Ночь с 14-го на 15-е декабря

Приехал поздно, нетрезвый, заснуть не могу — вот и напишу наконец то, что давно собирался.

Итак, что же со мною происходит?

Живу я отвратительно, в состоянии, близком к умопомешательству, всякий момент готов к истерическому припадку, как манерная дамочка, а почему?

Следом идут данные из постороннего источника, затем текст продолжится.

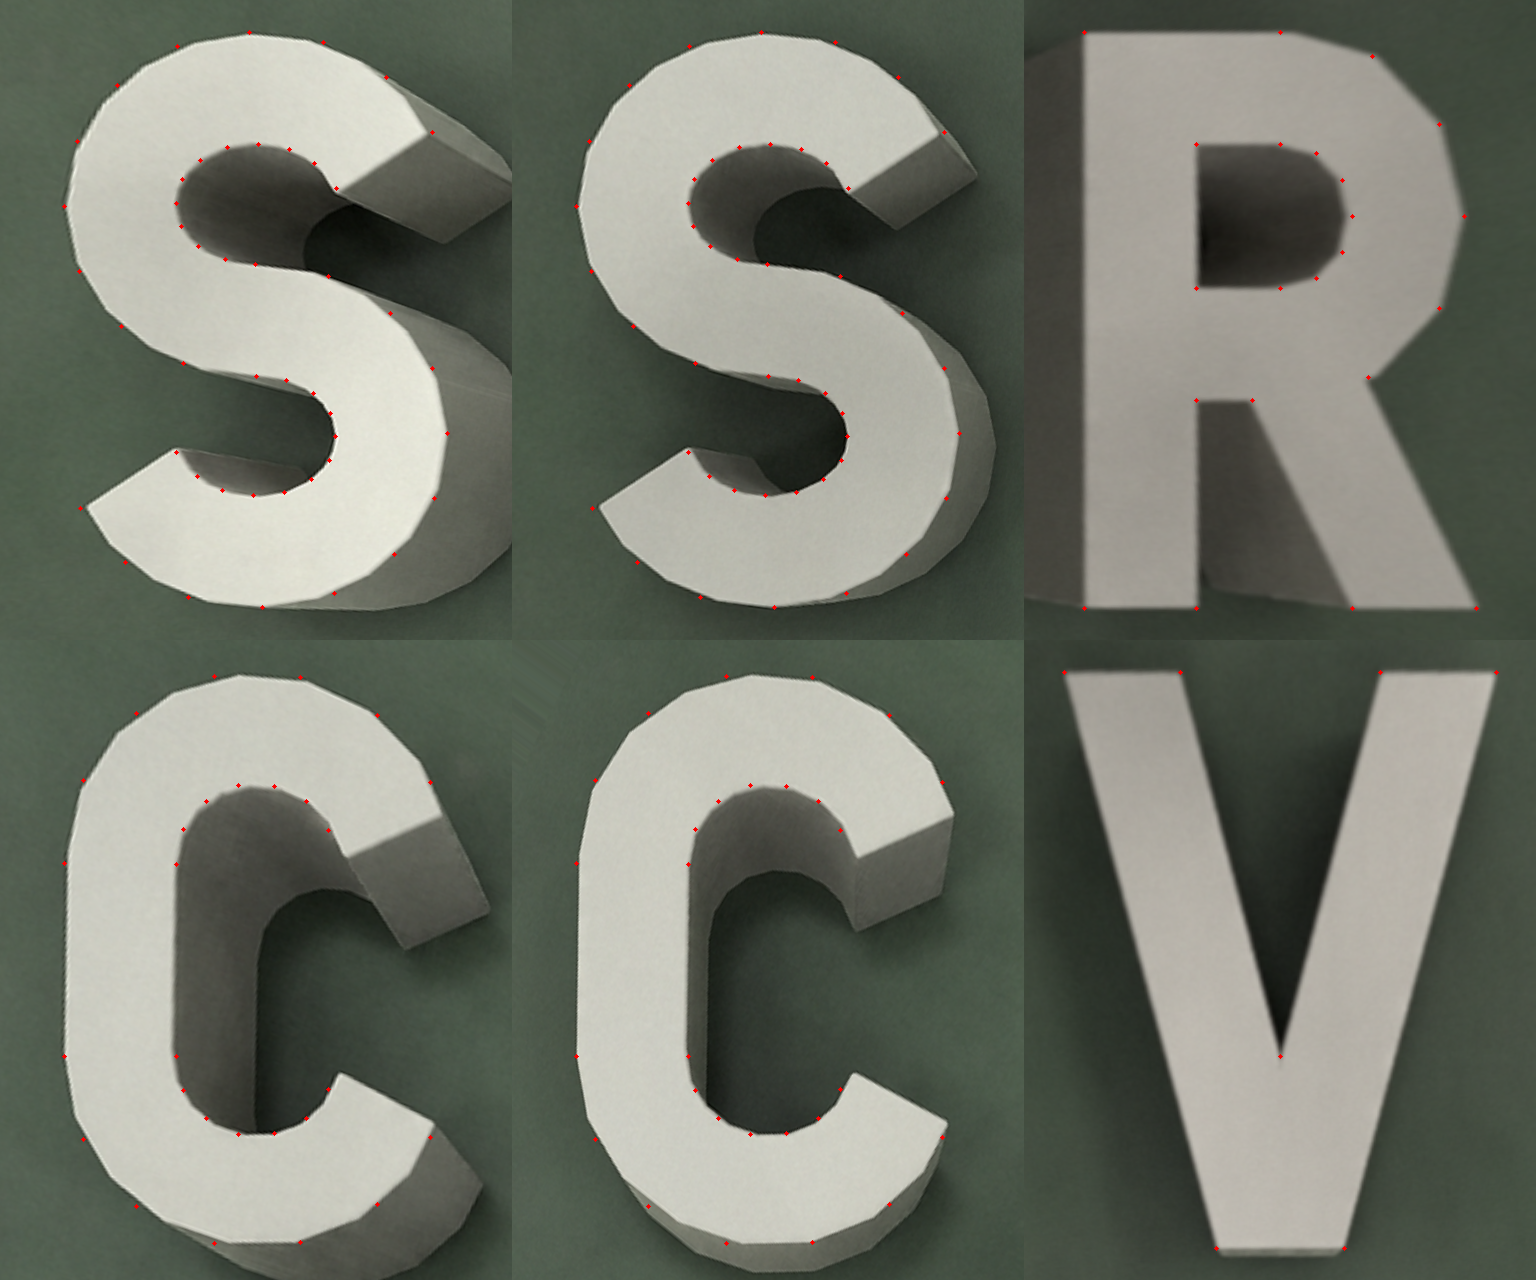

Первая причина понятна — водочка проклятая. Пью ее каждый день, а зачем пью, неведомо. Добро бы, делалось мне в пьяном виде приятнее жить, так ведь нисколько! Один лишь туман, полусонное затмение, сумрак, а более ничего. Если же не в своем убежище, не в одиночку приканчиваю стоящий в буфетной графинчик, аккуратно возобновляемый прислугою, наверняка при этом презирающей пьяницу-хозяина, а хватаю рюмку за рюмкой в компании знакомых, в трактире или ресторации, то, бывает, что-нибудь нелепое, несуразное, неуместное ляпну. И наутро вспомню, буду мучиться, ругать себя и зарекаться. Так для чего же пью?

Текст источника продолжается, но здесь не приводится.